What led you to choose this program for your full-time MBA? Throughout MIT’s admissions events, you hear one phrase often: Past performance as a predictor for future success. This phrase truly stuck to me, and I even spoke to it in a post on Medium. While applying to other programs, I was asked about my exact goals after business goal and my exact job prospects after business school. It was as if I needed to have my entire life figured out, but was looking for a graduate “stamp of approval” for the world. But in my case, I truly didn’t know what I wanted my future to be. I know I want a meaningful career infused with an entrepreneurial spirit, but I can’t tell you exactly what that is yet. I appreciate MIT’s mission in bringing together creative minds and passionate personalities to pave new possibilities as a collective force. I look forward to learning from those around me, giving to those around me, and building a future for myself.

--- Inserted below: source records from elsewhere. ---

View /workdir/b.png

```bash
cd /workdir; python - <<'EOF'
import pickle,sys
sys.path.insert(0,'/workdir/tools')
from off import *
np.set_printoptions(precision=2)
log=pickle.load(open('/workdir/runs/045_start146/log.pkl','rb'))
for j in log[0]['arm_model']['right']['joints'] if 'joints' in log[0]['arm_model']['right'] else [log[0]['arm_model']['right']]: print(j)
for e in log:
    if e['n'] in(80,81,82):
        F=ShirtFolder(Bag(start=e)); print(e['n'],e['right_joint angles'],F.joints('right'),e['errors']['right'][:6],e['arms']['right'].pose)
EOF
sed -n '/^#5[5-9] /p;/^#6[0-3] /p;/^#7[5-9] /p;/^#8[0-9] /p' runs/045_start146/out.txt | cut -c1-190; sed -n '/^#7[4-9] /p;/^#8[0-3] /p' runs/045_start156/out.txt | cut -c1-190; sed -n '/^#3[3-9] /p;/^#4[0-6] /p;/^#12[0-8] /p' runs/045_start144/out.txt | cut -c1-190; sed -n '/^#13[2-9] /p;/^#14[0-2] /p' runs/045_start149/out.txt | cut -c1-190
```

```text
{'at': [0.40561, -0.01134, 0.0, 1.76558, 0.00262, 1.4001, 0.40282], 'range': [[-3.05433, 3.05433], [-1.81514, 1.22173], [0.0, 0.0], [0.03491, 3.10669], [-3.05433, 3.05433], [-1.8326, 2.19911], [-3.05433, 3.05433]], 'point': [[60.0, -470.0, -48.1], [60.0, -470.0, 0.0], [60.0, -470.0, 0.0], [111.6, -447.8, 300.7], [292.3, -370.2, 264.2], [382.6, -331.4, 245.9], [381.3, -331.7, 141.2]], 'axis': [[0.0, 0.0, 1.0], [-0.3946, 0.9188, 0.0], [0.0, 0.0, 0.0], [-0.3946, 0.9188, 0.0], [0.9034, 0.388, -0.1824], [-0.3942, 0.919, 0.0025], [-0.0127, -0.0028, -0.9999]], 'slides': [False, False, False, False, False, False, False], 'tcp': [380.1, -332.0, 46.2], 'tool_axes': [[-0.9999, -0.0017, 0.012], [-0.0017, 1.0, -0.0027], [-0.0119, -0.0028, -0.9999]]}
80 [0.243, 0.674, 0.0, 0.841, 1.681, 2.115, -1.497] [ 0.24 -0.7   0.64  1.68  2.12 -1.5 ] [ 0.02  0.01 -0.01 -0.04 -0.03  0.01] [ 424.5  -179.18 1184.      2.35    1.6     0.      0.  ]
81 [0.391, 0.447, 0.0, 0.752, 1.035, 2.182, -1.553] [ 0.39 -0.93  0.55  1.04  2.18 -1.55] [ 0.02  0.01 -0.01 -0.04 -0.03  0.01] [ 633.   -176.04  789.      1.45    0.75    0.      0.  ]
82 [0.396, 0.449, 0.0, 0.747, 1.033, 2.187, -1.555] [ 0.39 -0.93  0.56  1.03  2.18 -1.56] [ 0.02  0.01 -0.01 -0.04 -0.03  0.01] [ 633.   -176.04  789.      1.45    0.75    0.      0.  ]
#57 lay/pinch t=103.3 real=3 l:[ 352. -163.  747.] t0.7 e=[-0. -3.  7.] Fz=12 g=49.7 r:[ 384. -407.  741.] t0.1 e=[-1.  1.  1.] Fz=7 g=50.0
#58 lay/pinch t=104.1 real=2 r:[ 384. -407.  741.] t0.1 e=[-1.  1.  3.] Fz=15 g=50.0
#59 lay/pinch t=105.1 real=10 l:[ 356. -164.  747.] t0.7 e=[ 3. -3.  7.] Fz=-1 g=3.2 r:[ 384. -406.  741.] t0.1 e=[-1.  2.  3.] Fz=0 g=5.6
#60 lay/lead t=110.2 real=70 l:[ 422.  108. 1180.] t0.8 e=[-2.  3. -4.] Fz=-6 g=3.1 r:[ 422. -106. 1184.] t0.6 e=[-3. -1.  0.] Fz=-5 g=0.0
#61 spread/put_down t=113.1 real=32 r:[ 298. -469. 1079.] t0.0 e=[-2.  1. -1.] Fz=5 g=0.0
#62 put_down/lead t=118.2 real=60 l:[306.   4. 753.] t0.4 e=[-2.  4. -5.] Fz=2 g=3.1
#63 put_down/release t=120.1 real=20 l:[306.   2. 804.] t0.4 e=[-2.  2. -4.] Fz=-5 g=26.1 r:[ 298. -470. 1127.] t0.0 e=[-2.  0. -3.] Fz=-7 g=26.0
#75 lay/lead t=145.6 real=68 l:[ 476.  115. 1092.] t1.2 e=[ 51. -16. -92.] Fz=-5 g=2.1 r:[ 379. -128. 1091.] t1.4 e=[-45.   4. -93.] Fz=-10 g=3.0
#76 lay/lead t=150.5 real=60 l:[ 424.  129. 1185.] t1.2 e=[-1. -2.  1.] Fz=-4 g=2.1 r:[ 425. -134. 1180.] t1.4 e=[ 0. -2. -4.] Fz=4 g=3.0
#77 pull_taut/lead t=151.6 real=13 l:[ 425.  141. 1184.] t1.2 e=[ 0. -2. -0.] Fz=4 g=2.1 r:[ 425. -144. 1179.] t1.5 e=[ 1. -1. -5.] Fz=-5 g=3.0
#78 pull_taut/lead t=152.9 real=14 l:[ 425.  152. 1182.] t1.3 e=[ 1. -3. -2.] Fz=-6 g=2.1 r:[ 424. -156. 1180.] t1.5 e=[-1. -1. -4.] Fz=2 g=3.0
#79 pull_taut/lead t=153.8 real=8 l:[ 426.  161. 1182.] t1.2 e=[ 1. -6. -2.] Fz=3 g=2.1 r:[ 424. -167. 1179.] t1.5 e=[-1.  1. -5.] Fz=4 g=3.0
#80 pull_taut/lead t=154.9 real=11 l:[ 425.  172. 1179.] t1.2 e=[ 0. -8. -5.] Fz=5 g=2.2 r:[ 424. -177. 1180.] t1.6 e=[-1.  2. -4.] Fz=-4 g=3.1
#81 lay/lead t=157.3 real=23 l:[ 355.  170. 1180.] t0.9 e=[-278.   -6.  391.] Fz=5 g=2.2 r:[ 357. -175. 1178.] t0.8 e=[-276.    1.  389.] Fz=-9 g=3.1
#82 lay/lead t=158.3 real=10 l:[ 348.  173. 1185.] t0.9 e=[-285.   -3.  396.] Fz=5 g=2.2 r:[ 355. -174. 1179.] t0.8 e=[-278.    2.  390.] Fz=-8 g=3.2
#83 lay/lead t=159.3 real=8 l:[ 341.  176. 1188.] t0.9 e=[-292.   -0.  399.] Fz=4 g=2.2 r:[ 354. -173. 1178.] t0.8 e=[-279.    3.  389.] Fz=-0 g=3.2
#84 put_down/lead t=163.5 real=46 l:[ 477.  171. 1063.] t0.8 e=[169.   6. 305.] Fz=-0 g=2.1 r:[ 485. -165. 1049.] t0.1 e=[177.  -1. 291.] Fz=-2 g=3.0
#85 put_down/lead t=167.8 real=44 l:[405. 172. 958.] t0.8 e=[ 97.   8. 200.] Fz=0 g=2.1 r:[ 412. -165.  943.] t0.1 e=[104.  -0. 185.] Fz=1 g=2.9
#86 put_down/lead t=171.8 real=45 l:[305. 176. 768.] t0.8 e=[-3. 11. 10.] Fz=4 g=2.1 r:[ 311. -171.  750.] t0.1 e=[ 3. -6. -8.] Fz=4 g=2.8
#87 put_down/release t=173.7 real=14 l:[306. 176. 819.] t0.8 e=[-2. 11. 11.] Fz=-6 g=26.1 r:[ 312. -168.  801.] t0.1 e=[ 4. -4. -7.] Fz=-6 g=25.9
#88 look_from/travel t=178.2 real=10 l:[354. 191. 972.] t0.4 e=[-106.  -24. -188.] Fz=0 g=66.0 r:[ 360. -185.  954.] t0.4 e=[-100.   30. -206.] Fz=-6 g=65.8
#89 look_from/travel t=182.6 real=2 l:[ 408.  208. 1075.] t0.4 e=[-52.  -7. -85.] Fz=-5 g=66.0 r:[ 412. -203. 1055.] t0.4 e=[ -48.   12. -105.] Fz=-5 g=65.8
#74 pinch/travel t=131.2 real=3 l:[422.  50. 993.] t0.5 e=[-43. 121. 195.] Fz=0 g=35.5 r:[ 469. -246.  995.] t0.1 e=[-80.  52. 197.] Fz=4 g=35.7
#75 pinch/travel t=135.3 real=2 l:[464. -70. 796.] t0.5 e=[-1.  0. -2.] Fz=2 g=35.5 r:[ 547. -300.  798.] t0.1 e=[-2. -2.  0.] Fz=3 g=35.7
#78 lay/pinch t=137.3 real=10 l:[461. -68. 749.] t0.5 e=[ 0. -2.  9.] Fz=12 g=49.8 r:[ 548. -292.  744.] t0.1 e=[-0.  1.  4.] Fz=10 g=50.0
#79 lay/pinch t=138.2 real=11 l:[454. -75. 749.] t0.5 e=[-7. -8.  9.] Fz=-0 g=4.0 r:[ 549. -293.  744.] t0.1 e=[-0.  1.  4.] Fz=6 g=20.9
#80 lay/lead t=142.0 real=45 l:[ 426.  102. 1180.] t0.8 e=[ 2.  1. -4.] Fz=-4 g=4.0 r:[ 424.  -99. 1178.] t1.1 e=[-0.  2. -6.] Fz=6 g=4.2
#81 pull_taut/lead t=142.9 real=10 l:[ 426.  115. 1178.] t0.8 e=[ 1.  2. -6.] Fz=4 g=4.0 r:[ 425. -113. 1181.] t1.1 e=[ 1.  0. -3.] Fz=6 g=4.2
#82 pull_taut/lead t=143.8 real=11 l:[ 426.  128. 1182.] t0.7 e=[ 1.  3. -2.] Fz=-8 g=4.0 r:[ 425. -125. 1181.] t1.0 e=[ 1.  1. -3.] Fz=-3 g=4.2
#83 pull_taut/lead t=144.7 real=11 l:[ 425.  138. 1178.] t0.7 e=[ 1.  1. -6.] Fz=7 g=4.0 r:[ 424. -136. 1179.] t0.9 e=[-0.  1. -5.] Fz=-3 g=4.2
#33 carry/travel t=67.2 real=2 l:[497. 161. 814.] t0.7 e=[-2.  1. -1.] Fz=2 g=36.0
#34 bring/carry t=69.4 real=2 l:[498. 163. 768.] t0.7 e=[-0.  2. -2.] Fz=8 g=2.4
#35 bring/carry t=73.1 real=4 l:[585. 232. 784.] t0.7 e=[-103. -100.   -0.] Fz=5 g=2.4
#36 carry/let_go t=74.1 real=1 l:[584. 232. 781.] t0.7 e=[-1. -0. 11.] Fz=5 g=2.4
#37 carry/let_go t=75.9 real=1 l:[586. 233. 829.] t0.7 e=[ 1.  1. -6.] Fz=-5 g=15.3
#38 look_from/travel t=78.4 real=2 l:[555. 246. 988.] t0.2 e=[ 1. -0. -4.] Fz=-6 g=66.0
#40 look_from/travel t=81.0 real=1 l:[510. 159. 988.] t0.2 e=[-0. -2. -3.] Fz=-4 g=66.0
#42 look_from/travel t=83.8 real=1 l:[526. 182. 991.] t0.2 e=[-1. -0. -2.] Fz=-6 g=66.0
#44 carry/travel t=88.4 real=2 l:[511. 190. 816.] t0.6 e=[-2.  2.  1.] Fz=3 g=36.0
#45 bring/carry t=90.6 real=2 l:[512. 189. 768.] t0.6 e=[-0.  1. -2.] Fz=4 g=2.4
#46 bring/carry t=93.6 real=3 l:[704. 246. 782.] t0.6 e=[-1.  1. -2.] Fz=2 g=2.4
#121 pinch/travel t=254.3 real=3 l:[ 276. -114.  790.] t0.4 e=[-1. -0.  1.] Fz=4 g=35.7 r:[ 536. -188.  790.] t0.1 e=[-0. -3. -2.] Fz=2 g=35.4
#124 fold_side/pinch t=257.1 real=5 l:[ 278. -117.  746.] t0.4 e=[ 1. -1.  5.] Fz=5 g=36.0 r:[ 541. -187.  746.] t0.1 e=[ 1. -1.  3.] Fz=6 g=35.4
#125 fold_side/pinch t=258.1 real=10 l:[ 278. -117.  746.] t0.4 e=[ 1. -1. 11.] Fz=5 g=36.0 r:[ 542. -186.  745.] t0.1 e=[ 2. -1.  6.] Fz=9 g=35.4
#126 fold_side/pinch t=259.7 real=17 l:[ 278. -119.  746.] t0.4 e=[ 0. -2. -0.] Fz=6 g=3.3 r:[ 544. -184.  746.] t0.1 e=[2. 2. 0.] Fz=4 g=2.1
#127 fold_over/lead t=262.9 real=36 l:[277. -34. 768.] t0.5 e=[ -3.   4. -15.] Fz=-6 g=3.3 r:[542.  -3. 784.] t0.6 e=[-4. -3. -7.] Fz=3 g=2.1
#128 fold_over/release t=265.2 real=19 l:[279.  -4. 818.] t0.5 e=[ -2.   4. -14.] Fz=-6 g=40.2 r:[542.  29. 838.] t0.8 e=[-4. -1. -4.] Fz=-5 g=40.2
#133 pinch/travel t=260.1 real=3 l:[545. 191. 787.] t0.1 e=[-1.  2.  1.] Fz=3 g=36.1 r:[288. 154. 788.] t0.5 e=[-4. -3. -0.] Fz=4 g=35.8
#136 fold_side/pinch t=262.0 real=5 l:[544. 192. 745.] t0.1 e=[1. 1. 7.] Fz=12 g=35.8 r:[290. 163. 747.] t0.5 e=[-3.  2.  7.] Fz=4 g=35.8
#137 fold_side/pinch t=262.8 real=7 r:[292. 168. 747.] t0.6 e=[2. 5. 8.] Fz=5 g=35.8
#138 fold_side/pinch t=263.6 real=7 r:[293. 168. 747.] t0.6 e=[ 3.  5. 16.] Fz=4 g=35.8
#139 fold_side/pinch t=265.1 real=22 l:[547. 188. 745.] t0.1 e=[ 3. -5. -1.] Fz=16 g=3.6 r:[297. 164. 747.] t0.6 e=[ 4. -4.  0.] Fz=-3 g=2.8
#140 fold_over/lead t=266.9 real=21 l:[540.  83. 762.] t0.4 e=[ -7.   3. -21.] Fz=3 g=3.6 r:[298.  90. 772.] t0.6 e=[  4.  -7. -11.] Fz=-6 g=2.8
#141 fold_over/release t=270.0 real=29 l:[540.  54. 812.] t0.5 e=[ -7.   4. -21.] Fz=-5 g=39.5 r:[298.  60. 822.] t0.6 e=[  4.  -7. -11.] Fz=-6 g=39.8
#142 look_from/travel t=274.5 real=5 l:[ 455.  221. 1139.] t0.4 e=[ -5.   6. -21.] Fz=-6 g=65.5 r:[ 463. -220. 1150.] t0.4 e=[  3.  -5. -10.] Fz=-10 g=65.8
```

Tell us about your dream job or dream employer at this point in your life? I hope to carve out a meaningful career for myself infused with an entrepreneurial spirit, creative energy, and a mission for helping the communities that matter to me. At this point, the only job I truly dream about is being the successful COO of a billion-dollar theme park where people travel to from all around the world to be mesmerized and spooked. The role involves casually running in heels from dinosaurs and saving the world. And yes, my dream job is being Claire from Jurassic World.

What would you like your business school peers to say about you after you graduate from this program?   I hope they enjoy and understand my creative and positive outlook on life. Negativity only poisons the people around you.